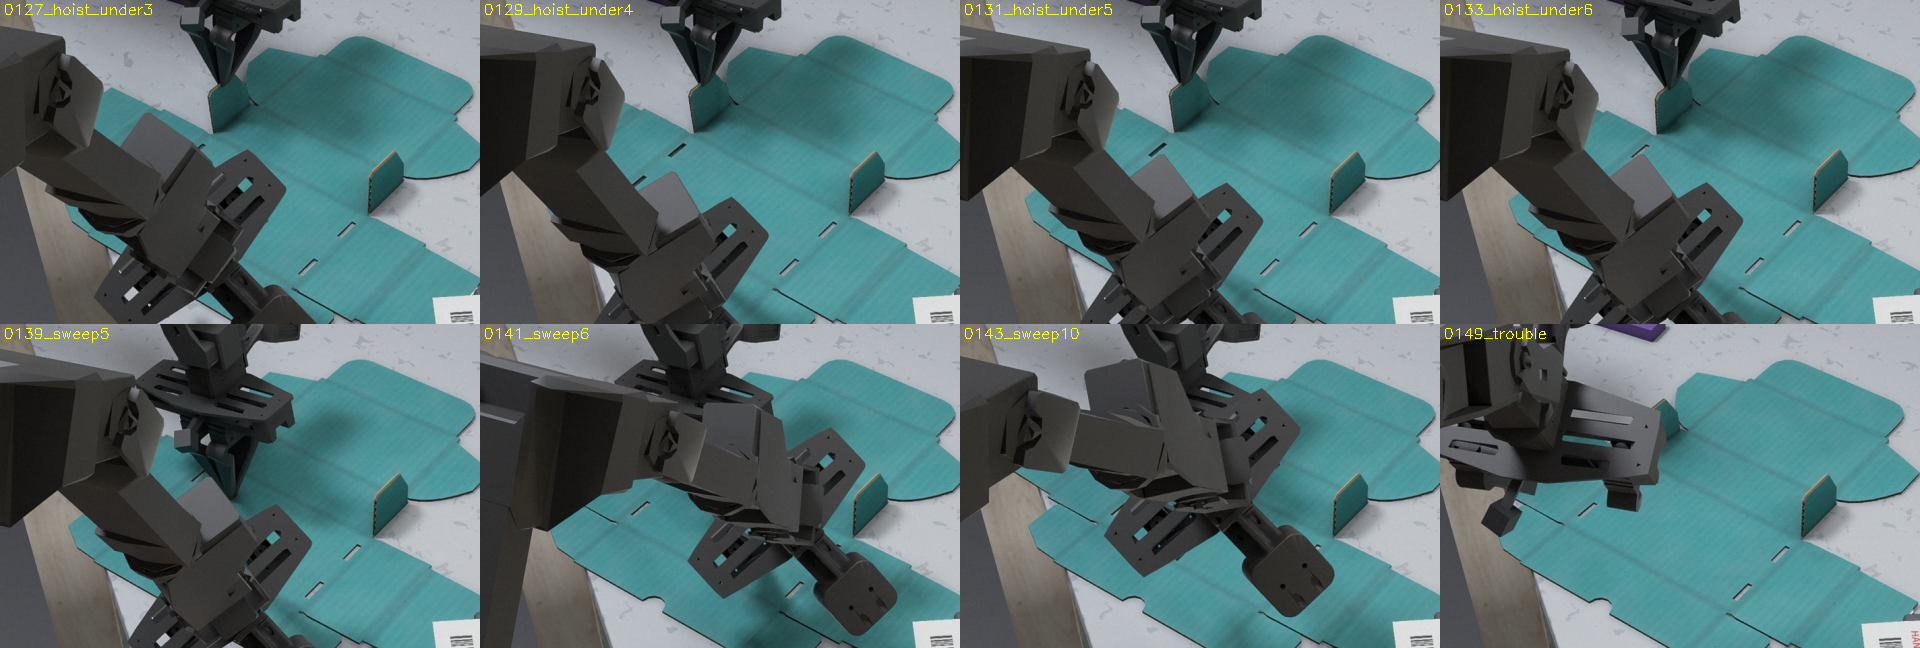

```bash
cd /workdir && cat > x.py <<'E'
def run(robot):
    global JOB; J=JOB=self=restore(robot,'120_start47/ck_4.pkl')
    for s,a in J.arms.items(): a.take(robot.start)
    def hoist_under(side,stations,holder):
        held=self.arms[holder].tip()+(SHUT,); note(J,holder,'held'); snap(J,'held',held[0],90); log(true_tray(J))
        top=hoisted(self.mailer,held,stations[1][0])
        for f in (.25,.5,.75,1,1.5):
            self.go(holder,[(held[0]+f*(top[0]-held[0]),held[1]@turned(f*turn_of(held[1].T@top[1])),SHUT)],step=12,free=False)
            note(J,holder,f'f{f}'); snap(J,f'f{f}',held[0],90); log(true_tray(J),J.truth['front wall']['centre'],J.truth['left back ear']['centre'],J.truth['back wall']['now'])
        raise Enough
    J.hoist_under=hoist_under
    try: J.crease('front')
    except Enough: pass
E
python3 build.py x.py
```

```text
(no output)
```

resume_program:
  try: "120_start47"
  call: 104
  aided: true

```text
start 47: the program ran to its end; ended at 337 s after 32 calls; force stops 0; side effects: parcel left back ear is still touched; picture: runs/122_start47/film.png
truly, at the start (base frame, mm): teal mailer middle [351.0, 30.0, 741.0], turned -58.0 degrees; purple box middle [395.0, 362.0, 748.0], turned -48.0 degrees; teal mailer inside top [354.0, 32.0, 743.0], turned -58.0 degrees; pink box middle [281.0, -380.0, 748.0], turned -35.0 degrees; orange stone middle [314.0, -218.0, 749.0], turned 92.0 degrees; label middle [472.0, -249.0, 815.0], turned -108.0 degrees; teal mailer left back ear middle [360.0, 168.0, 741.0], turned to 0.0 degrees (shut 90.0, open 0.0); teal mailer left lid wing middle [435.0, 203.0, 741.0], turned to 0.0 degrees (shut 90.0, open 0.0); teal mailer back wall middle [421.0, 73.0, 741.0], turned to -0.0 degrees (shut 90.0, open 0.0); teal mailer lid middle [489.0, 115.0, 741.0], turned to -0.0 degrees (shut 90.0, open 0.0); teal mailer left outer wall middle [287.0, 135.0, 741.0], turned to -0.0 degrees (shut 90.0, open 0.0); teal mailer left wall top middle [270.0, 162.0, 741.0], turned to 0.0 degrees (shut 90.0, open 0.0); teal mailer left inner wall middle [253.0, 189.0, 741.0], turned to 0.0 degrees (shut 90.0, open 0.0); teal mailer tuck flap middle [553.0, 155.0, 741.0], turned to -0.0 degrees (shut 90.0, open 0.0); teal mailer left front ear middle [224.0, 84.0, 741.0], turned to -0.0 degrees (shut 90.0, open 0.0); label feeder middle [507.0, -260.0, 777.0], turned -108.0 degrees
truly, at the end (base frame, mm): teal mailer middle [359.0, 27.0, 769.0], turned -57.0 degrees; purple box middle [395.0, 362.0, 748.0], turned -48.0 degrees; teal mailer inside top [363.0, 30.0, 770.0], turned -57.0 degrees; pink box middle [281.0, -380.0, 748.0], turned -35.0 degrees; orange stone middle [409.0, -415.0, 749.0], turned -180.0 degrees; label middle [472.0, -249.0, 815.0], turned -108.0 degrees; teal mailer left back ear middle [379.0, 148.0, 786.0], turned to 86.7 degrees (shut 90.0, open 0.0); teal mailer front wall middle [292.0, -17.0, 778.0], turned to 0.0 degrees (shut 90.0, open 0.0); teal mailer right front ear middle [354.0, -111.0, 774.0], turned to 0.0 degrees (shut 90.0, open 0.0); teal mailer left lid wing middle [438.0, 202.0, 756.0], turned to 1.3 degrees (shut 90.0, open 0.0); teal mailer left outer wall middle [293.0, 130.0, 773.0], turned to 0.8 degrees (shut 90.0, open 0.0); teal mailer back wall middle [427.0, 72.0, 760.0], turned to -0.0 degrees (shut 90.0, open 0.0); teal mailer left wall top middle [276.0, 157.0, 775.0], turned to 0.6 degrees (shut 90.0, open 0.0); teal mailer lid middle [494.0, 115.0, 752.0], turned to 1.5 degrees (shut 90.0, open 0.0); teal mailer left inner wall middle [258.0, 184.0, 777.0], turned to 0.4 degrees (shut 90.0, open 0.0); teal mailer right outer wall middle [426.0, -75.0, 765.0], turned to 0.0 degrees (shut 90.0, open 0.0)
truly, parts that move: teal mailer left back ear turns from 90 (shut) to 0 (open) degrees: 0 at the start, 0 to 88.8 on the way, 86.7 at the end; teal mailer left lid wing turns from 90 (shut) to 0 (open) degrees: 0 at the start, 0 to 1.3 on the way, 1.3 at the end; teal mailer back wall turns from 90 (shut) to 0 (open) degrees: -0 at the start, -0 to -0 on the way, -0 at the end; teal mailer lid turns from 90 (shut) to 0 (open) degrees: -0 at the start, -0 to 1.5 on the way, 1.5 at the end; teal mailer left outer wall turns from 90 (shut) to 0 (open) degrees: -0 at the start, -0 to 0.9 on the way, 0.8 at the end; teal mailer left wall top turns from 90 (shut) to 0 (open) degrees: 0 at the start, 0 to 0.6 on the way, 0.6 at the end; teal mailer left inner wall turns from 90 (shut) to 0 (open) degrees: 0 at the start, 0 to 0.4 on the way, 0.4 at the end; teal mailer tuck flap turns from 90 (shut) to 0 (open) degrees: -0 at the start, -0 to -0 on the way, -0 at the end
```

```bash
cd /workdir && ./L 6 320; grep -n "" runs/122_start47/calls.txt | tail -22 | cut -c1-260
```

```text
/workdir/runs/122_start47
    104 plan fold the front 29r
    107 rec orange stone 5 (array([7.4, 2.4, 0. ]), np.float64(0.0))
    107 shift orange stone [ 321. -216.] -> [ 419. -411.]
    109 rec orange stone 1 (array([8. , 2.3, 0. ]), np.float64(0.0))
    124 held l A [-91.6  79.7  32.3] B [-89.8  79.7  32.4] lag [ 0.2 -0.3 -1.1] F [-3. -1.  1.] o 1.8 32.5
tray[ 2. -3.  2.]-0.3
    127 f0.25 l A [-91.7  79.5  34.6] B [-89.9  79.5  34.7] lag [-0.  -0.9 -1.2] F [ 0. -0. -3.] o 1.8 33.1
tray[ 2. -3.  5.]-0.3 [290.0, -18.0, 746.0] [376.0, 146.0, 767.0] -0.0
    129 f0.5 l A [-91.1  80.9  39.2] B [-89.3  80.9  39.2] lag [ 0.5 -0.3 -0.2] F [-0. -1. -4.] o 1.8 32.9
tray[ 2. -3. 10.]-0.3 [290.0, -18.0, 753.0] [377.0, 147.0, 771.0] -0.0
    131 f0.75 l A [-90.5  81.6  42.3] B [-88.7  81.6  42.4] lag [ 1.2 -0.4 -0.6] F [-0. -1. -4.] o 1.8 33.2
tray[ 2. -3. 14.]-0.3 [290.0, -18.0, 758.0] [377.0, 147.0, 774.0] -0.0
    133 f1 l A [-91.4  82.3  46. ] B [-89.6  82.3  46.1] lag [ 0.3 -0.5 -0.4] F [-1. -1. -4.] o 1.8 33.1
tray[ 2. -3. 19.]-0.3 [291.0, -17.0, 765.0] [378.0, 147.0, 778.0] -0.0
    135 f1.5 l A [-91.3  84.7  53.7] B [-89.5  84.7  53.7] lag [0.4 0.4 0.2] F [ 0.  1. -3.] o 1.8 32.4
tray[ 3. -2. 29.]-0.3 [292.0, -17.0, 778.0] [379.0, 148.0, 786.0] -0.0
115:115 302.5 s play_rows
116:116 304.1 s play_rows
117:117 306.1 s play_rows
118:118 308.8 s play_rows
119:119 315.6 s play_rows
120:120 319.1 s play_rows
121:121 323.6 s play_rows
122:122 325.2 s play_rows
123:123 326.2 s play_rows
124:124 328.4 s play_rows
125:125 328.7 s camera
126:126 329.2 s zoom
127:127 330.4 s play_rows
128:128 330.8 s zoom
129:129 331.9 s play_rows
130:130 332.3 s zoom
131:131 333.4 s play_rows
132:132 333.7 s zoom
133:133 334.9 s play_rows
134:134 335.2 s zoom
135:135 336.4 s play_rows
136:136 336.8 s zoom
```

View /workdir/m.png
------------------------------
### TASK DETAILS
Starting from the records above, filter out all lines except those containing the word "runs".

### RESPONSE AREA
start 47: the program ran to its end; ended at 337 s after 32 calls; force stops 0; side effects: parcel left back ear is still touched; picture: runs/122_start47/film.png
cd /workdir && ./L 6 320; grep -n "" runs/122_start47/calls.txt | tail -22 | cut -c1-260
/workdir/runs/122_start47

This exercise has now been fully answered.